Heat Transfer and Hydraulic Resistance in Turbulent Flow in Vertical Round Tubes at Supercritical Pressures—Part 1: Results From Numerical Simulations Using Algebraic Turbulent Viscosity Models

Abstract

Abstract The review of numerical studies on supercritical pressure (SCP) coolants heat transfer and hydraulic resistance in turbulent flow in vertical round tubes based on Reynolds-averaged Navier–Stokes (RANS) equations and different models for turbulent viscosity is presented. The paper is the first part of the general analysis, the works based on using algebraic turbulence models of different complexity are considered in it. The main attention is paid to Petukhov–Medvetskaya and Popov et al. models. They were developed especially for simulating heat transfer in tubes of the coolants with significantly variable properties (droplet liquids, gases, and SCP fluids) under heating and cooling conditions.
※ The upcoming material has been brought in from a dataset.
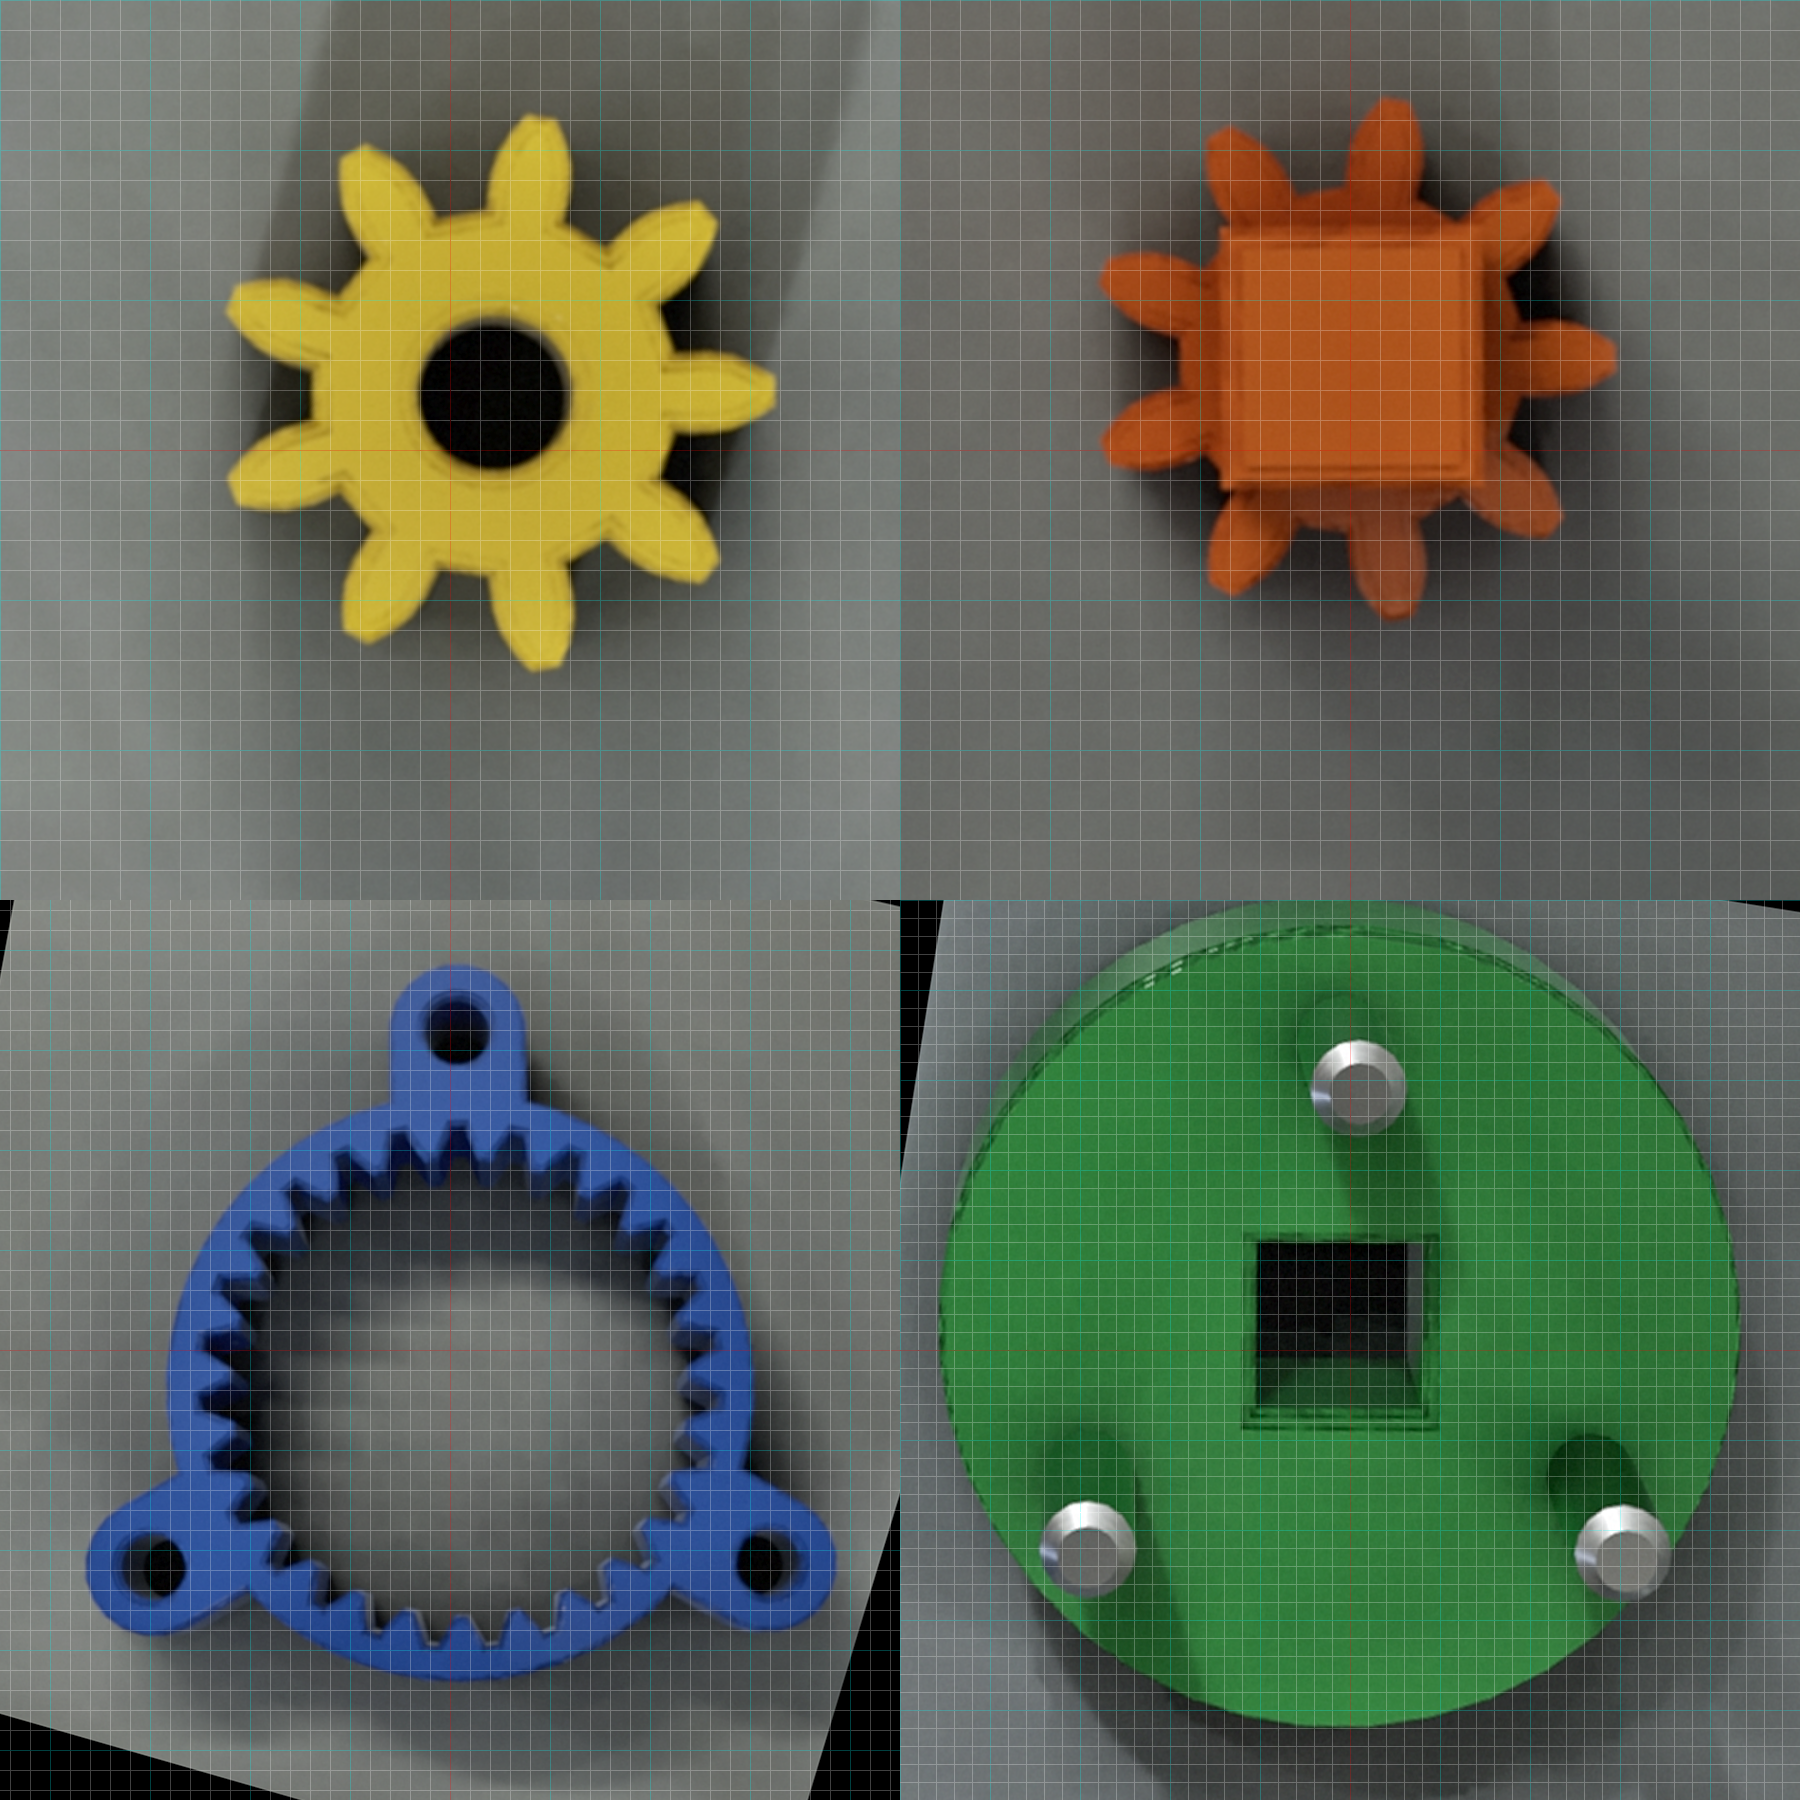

These predictions were verified on the entire reliable experimental database known at that time (the data for SCP H2O, CO2, N2, He, etc.). It is shown that in the case of turbulent flow in vertical round tubes, these models make it possible predicting heat transfer and hydraulic resistance characteristics of SCP flows that agree well with the existed reliable experimental data on normal and certain modes of deteriorated heat transfer, if significant influence of buoyancy and radical flow restructuring are absent. In addition, due to their relative simplicity and clearness, these methods made it possible recognizing certain important physical effects, which are useful for constructing advanced models of SCP-liquid thermohydraulics. For the more complicated cases than a flow in round vertical tubes, as well as for the case of rather strong buoyancy effect, more sophisticated prediction techniques must be applied.